L’istituzione del tributo comunale sui rifiuti e sui servizi (art.14 del D.L. 6/12/2011, n.2011)

di Alberto PIEROBON

Tra le molte novità ambientali del decreto cosiddetto “Monti”, sulle quali ci soffermeremo prossimamente - una volta verificato se (e come) gli emendamenti comporteranno modifiche al testo originario - incontriamo all’art.14 la <Istituzione del tributo comunale sui rifiuti e sui servizi>.

In verità di rimaneggiamento,se non di rifondazione, del tributo in parola si è parlato recentemente con il RES, un tributo (una cosiddetta service tax2) pensato nell’alveo del federalismo fiscale municipale (art.14, comma 7 del D.Lgs. 14 marzo 2011,n.233), che riguardava non solo i rifiuti, ma pure i servizi indivisibili (illuminazione, manutenzione, pulizia delle strade, etc.), quindi anch’essa legata alla detenzione, occupazione, possesso (a qualsiasi titolo) di un locale o aree presuntive di produzione di rifiuti secondo quantità e qualità medie ordinarie, in relazione agli usi e alla tipologia di attività svolte.
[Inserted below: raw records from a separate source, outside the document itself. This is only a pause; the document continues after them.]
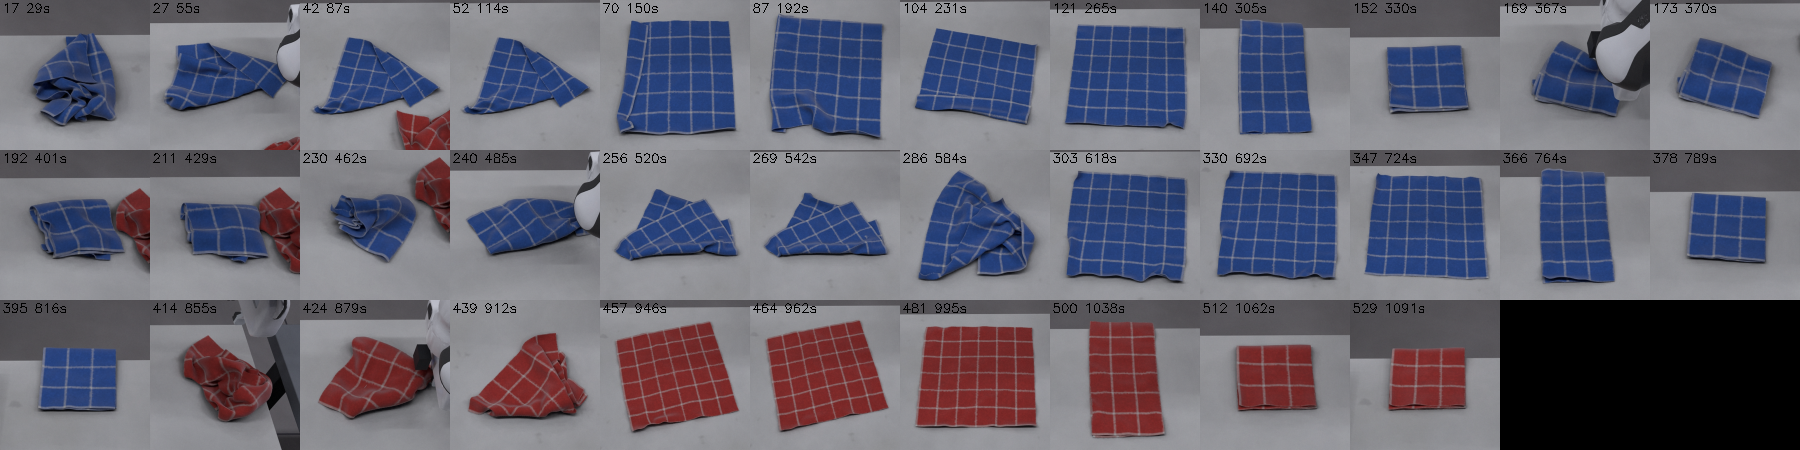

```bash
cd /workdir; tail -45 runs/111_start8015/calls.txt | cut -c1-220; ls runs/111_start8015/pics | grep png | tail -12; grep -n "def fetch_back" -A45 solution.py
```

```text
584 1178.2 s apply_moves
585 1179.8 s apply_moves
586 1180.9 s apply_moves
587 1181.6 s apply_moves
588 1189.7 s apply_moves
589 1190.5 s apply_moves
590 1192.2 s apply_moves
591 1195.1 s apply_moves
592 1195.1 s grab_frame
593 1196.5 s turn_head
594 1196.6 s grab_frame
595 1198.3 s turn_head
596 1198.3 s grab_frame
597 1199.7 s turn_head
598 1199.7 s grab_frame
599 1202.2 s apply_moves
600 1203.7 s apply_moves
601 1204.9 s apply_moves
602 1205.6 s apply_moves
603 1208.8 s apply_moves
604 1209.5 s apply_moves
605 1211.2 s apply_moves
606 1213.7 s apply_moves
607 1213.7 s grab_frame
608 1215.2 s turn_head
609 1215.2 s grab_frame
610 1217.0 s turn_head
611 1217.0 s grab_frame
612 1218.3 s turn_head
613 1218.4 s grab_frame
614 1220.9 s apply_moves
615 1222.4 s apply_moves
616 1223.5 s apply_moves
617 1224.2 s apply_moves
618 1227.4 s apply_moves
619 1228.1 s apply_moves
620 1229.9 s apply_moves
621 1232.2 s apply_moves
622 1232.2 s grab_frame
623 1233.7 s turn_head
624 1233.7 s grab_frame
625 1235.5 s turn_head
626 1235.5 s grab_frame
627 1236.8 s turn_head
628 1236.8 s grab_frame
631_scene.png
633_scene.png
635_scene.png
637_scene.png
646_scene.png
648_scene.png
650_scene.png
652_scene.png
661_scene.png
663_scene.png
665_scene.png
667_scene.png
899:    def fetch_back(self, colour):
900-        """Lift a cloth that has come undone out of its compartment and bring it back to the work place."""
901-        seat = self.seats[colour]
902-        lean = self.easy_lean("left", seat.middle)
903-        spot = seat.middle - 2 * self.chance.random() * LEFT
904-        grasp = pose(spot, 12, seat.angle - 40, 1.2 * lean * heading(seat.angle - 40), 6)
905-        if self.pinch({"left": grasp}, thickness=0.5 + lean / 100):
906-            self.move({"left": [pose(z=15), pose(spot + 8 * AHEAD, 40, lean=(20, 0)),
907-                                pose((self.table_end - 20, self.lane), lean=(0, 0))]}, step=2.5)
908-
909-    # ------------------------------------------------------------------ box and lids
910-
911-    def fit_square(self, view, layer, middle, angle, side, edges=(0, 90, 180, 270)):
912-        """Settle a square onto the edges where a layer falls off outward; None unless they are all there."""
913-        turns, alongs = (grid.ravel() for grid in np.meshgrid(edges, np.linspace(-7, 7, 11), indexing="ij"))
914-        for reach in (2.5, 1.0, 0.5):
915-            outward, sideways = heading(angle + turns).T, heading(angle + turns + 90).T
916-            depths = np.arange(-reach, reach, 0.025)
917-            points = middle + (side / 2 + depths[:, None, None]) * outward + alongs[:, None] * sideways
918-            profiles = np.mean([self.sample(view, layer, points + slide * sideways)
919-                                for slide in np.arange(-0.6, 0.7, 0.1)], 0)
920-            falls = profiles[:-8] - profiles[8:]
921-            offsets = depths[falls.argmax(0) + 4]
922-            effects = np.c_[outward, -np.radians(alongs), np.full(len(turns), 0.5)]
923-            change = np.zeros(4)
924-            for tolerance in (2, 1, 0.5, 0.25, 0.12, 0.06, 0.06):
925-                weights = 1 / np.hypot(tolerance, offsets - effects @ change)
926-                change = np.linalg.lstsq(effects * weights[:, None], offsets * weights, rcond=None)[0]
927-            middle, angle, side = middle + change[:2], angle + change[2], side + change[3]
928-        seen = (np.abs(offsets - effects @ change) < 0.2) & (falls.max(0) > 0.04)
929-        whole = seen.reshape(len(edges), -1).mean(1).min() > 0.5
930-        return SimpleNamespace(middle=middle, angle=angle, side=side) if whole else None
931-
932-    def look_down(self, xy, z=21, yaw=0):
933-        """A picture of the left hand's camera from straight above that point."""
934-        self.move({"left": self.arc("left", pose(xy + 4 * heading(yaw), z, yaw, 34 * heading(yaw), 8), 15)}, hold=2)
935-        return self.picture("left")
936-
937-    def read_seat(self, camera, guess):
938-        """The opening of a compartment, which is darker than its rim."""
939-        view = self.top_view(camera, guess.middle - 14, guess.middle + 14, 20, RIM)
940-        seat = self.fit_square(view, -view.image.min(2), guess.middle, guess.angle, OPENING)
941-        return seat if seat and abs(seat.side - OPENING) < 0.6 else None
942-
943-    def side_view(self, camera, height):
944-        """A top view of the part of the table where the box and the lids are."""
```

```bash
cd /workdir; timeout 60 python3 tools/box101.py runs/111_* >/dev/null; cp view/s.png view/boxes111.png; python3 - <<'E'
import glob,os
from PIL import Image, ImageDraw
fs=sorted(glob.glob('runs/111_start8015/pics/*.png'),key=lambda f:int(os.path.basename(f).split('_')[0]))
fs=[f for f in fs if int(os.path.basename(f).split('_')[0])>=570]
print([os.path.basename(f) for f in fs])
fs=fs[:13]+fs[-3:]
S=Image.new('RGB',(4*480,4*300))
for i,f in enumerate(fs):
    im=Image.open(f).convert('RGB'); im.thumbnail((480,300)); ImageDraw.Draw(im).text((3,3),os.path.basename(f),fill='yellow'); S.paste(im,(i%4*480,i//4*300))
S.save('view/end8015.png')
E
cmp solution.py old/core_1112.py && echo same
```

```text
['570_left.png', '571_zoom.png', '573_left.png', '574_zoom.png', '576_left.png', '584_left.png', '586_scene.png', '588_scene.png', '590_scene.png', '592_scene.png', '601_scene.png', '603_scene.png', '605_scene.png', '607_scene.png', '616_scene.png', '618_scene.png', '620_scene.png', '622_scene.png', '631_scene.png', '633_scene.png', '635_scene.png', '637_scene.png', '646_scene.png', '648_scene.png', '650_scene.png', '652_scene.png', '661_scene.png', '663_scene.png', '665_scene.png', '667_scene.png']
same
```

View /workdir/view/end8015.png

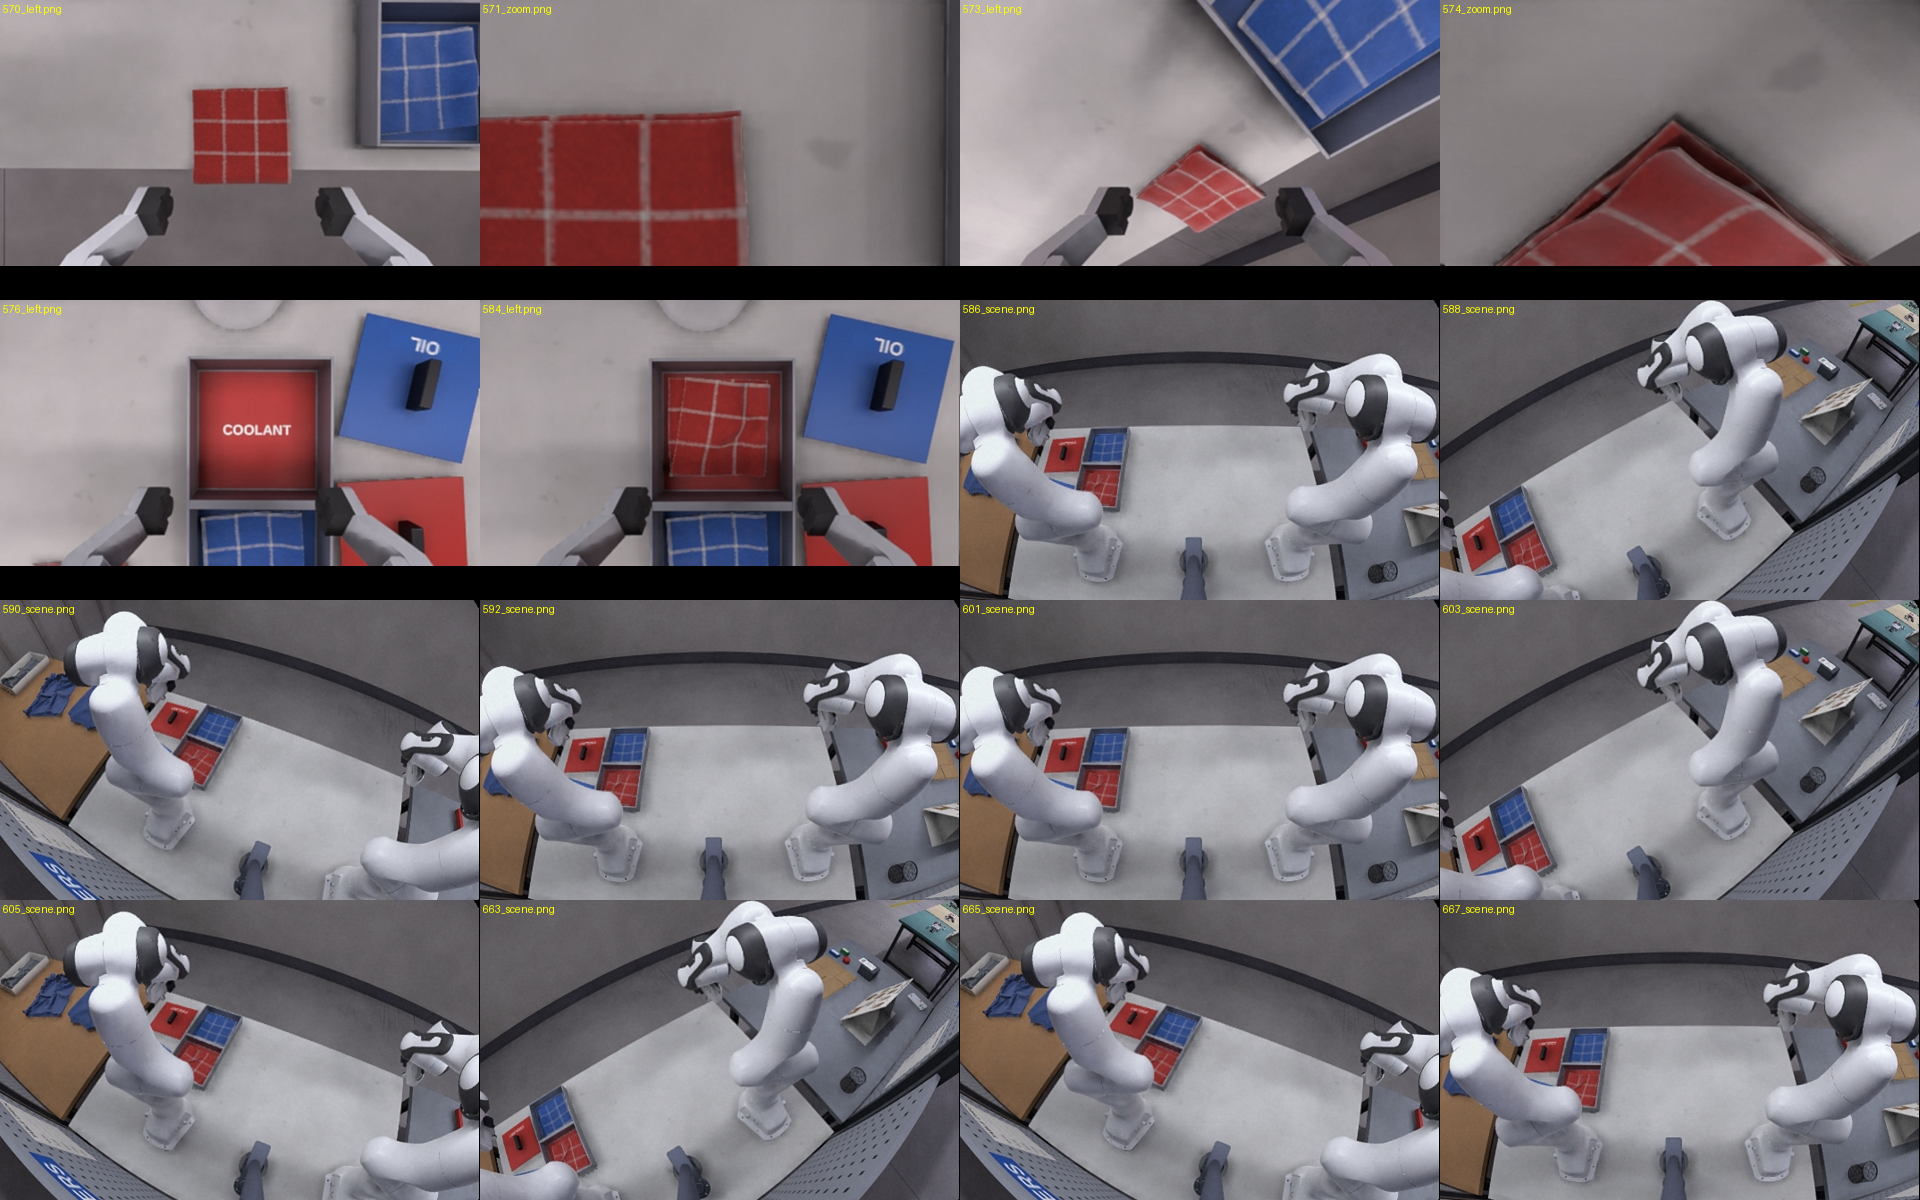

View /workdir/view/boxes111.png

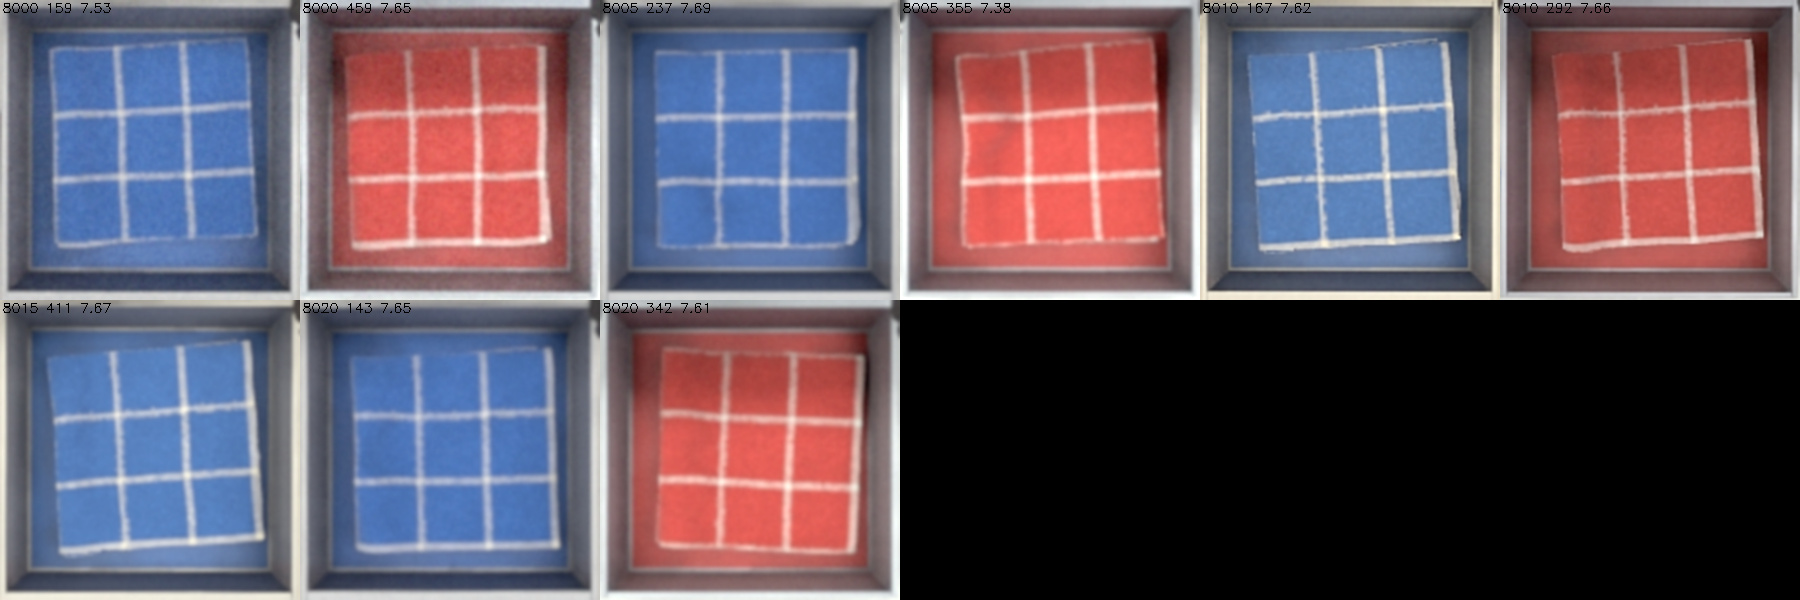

Rimanevano possibili le ipotesi di esenzioni e riduzioni tramite previsione regolamentare dei Comuni. Le realtà che avevano avviato sistemi di misurazioni cosiddetti “puntuali” potevano applicare una tariffa avente natura corrispettiva. Un elemento nuovo riguardava una sorta di no tax area per redditi fino ad una certa soglia,oppure versanti in altre condizioni reddituali. Prima ancora, con Legge delega n.42 del 2009 si evocava un nuovo tributo immobiliare (sempre una “service tax”) che però sembrava essere un accorpamento di altri proventi eterogenei (IVA, IRPEF,sui trasferimenti, e, una parte di TARSU e di TIA)4.

Ora, nel testo del decreto legge n.210/2011 abbiamo una sorta di mosaico che cerca di recuperare quanto era emerso con la RES.

Ma, vediamo, punto per punto, di esprimere le nostre prime impressioni, riservandoci di analizzare il tutto in modo compiuto, una volta che il decreto legge sarà convertito in Legge.

Riteniamo utile svolgere questo primo commento riportando il testo completo, annotandolo, proprio per rendere comprensibile i nostri passaggi e le nostre considerazioni.

<1. A decorrere dal 1° gennaio 2013 è istituito in tutti i comuni del territorio nazionale il tributo comunale sui rifiuti e sui servizi, a copertura dei costi relativi al servizio di gestione dei rifiuti urbani e dei rifiuti assimilati avviati allo smaltimento, svolto in regime di privativa dai comuni e dei costi relativi ai servizi indivisibili dei comuni>.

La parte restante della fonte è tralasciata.